The Consumer - What customers really want

When Hans-Georg Häusel talks about the average consumer, he is not particularly complimentary, calling shoppers spoiled, choosy, lazy and reluctant to think at all. Häusel should know: As a psychologist, he has been researching how consumer behaviour in the German retail sector has changed and developed over the decades. It has never been as complicated as it is nowadays.

Dr. Hans-Georg Häusel

Dr. Hans-Georg Häusel is a psychologist and international expert in marketing, sales and management neuroscience. He has written several bestselling business books. His book “Brain View – Why customers shop” was named Germany’s best marketing book in 2010 and was listed by an international jury as one of the 100 best business books of all time.

The year 2020 is characterized by opposing trends.
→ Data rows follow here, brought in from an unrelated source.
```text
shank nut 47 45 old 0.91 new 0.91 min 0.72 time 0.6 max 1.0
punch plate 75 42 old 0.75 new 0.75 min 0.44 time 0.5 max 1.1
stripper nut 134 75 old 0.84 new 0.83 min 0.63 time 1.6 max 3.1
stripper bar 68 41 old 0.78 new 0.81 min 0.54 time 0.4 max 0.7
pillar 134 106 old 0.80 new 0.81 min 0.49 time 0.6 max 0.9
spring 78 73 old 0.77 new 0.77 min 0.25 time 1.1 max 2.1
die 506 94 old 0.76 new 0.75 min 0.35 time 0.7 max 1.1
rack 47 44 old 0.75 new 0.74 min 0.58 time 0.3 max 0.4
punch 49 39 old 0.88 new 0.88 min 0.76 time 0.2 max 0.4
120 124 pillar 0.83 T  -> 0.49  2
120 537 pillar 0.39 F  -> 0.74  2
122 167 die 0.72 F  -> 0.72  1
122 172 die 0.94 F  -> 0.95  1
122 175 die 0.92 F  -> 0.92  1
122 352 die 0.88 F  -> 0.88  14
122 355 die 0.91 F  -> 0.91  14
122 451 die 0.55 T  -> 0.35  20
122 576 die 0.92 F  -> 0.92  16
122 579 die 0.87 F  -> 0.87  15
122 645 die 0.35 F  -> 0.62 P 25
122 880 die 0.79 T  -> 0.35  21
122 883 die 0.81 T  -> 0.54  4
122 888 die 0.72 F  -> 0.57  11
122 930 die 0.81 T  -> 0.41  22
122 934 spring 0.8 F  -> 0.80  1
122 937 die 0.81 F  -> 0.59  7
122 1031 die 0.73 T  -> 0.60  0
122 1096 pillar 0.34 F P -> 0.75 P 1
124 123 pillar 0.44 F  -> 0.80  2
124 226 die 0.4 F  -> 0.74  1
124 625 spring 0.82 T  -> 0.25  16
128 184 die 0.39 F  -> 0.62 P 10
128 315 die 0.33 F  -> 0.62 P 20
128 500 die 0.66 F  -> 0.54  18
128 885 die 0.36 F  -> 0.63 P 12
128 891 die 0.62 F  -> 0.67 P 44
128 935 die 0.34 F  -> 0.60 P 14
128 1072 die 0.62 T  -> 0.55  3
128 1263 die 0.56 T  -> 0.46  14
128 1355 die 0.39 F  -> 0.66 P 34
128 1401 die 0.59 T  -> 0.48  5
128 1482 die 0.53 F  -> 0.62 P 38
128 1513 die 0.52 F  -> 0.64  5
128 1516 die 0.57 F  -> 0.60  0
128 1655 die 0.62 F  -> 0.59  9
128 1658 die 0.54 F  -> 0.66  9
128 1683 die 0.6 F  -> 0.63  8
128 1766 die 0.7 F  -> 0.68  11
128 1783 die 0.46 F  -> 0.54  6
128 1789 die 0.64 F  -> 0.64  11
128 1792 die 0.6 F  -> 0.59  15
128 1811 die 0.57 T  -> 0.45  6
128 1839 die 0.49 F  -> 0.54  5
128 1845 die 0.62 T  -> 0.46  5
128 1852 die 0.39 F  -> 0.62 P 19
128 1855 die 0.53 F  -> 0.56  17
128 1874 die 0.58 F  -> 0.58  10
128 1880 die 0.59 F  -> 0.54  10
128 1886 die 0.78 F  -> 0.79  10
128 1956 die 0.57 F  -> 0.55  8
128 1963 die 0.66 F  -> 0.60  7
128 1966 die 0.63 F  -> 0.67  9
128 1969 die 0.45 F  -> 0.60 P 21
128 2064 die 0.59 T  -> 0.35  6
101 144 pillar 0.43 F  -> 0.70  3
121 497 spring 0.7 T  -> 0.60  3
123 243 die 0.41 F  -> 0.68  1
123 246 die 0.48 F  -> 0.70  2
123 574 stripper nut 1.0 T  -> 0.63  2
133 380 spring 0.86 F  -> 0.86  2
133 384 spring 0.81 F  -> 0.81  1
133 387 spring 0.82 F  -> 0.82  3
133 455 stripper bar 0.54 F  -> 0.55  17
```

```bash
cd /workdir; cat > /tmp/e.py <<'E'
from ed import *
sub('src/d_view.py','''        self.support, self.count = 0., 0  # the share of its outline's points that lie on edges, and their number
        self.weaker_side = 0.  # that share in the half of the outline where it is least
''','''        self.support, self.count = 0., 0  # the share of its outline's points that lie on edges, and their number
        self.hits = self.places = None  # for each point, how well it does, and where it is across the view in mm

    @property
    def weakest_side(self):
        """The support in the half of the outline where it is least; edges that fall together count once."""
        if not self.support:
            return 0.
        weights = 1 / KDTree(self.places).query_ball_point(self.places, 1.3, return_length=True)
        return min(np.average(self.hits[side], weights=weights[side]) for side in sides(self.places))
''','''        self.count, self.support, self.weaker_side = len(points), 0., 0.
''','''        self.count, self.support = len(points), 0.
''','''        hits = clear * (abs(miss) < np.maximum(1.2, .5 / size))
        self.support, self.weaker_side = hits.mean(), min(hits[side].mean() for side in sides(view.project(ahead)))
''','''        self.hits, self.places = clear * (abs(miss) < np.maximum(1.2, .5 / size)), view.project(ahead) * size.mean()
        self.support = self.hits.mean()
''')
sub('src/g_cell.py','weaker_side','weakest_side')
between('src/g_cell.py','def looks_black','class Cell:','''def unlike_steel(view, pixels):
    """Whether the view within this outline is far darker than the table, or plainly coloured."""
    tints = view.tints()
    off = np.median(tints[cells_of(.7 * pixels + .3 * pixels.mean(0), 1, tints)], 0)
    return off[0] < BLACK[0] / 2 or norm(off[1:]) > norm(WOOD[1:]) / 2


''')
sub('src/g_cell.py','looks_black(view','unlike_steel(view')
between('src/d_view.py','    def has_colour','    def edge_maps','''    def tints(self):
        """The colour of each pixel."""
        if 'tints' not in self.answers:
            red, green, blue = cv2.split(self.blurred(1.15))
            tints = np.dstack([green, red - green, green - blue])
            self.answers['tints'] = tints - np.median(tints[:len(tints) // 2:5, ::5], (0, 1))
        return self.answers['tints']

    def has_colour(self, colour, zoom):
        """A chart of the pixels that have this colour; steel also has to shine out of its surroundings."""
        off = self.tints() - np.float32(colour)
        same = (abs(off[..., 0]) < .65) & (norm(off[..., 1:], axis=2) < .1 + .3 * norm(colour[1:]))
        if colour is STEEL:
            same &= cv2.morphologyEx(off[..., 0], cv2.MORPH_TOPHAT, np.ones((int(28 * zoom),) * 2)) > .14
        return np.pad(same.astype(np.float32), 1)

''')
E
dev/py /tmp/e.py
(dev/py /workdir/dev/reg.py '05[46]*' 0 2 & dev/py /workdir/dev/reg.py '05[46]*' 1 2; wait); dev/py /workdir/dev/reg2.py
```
Nowhere is that more obvious than at the supermarket checkout. On the one hand, consumers say what really matters to them is that goods are produced sustainably and ecologically. On the other hand, they are rarely willing to pay more, although they could afford to do so – another contradiction. In 42 % of German households, shoppers feel they have enough money to buy almost anything, according to a survey by the society for consumer research, and the proportion is similar in other European countries too. Despite all the fears about the economy, this is a historic high. Consumers are contradictory beings, particularly at first glance.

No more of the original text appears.